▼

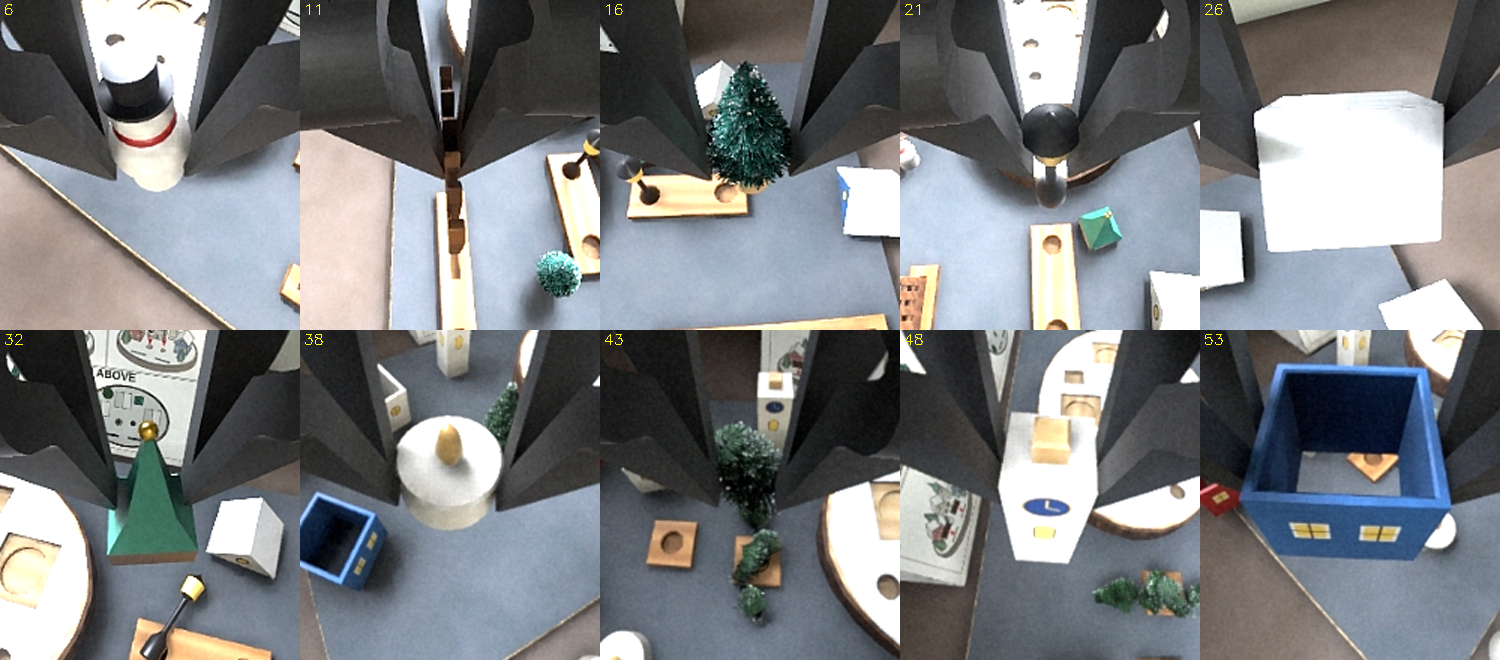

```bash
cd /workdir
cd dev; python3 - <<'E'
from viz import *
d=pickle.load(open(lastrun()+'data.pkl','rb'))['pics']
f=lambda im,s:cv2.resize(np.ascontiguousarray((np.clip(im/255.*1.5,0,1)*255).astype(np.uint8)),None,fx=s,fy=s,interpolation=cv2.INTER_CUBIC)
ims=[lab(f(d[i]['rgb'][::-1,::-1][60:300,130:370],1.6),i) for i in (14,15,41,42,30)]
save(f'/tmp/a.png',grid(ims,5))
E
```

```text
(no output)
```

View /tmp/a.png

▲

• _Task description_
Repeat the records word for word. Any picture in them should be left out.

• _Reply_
```bash
cd /workdir
cd dev; python3 - <<'E'
from viz import *
d=pickle.load(open(lastrun()+'data.pkl','rb'))['pics']
f=lambda im,s:cv2.resize(np.ascontiguousarray((np.clip(im/255.*1.5,0,1)*255).astype(np.uint8)),None,fx=s,fy=s,interpolation=cv2.INTER_CUBIC)
ims=[lab(f(d[i]['rgb'][::-1,::-1][60:300,130:370],1.6),i) for i in (14,15,41,42,30)]
save(f'/tmp/a.png',grid(ims,5))
E
```

```text
(no output)
```

View /tmp/a.png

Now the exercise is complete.